In every state I have lived in, internet-only service is either not available or costs $5 less than a TV-internet bundle.
COE
This. I have a relative slow connection and a friend of mine tells me his is much faster.
I have up 10Mbps and down 50Mps and he has something that is 5 times as fast.The difference is that I have all ports open, his are closed below 1024. I have true limitless data, so I download as much as I like and am able to download faster than I can watch. He had to upgrade because he was reaching his data limit a few times.
His is cable, mine is VDSL. I should get 30 up and 100 down from my provider, but I can't even be bothered to call them and solve it.
I rather have no data limit than speed that I can't use. Luckily in Belgium there are options to go to several different providers.
Don't fight for your country, if your country does not fight for you.
Chromecast, You Tube, and a tablet or a phone, the number of full length high quality programs on You Tube is astounding. Want sports, get an antenna. Clearly the author is shilling for cable.
Murphy was an optimist
The only channel I need is the channel I'm presently watching.

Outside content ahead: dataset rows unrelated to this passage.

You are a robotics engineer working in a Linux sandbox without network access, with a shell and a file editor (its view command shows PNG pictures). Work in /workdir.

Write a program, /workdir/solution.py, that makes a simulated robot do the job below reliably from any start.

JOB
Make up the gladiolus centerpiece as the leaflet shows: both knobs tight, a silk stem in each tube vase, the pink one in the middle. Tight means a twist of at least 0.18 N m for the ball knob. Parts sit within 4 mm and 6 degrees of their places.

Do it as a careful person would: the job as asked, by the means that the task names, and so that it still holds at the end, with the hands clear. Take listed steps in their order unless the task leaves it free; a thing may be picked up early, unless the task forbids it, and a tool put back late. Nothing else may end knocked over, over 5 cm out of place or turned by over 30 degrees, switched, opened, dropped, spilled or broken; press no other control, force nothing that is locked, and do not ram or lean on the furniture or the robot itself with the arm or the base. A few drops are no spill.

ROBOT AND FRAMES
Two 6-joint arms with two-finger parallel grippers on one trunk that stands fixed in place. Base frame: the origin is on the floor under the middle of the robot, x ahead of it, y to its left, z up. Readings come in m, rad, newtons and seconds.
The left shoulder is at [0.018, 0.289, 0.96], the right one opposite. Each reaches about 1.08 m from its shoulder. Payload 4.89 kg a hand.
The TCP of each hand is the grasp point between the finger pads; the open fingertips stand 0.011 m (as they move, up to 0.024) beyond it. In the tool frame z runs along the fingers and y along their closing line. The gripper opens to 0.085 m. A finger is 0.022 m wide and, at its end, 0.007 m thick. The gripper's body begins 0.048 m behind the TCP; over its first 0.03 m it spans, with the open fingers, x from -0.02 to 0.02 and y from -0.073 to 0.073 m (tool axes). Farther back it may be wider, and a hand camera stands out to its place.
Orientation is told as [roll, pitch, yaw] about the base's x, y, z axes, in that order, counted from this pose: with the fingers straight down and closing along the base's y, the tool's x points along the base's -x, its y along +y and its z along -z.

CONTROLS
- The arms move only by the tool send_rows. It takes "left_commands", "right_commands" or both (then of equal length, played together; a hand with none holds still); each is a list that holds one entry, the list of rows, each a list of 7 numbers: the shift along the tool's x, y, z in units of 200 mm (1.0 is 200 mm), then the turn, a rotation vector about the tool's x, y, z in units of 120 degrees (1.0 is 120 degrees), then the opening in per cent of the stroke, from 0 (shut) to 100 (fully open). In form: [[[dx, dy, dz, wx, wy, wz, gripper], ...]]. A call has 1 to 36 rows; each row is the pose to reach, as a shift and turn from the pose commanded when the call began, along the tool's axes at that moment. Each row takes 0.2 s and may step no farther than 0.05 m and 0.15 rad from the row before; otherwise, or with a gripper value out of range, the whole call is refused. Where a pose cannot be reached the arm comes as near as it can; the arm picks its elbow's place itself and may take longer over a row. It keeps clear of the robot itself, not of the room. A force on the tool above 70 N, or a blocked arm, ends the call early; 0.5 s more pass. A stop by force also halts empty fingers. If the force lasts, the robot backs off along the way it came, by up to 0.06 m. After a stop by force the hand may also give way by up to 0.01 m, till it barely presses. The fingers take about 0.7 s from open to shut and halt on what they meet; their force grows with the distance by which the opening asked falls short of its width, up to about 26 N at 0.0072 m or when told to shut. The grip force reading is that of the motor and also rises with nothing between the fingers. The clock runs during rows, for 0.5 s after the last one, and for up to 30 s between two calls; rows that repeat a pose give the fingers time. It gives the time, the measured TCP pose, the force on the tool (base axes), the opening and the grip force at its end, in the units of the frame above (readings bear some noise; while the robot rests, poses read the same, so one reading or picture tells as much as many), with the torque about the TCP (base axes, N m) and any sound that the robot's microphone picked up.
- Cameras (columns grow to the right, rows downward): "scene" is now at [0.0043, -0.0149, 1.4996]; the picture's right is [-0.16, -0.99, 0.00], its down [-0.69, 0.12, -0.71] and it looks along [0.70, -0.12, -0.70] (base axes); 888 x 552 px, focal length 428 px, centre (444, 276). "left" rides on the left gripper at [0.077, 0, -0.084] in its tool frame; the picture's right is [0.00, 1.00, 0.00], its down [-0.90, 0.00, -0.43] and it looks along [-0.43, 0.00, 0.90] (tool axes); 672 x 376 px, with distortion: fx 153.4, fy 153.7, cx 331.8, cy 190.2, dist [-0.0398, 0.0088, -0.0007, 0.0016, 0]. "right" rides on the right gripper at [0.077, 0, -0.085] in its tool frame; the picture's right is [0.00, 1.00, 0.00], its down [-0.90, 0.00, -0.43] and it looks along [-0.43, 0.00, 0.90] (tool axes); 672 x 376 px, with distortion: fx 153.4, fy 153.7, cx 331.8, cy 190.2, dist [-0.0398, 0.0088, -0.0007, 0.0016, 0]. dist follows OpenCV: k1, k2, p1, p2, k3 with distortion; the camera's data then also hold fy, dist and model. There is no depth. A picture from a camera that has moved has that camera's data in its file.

That's why I generally buy just one or two flavours of potato chips at a time. If I had ten flavours in the house, I'd be hard pressed to eat anything else.
I cut the cord years ago and pay for Netflix and Amazon Prime because there are no ads. I really, really hate ads.
Amazon Prime has been showing ads before some shows on the iPad, usually ads for more of their content. If I didn't use Amazon Prime for other benefits (e.g., reduced shipping costs), I would have dropped Amazon Prime already. I rarely view Amazon content on the iPad anymore because of this annoyance.
If/when Netflix starts showing ads, I will drop them, too.
Ads in the middle of a program or movie break the flow. If I am watching television and ads are present (in a hotel room recently), I end up muting the television and ignoring the ads. That's when I brush my teeth or check my email.
Did I mention that I really, really hate ads? Why would I pay to view ads?
What a terrible article. Cutting the cord is about changing your viewing habits, not replacing cable with internet alternatives that give you exactly what you had before. Of course it's stupid to do the latter. If you're primary way of consuming media is live TV, then just subscribe to cable. That's what cable companies are for. The real question is, why do you need to watch so much live TV? Most cord cutters don't watch live TV very much, if at all. If they do watch live TV, they have an antenna just for the basic channels. My wife and I cut the cord about 8 years ago and almost everyone we know around our age or younger has as well. Out of all those cord cutters we know, we're the only ones who still watch live TV on the main prime-time channels and that's only because we're sometimes too impatient to wait for it to come out on Hulu. In fact, we'll quite often get teased from our friends over the fact that we still watch live TV. All you need is one or two streaming services (e.g. Netflix, Hulu, Amazon Prime) and maybe an OTA antenna. If you need more than that, you watch too much TV and need to find a hobby.
Agreed. Our internet provider (Shaw Canada) has been shamelessly begging for us to bundle cable with our internet for years now.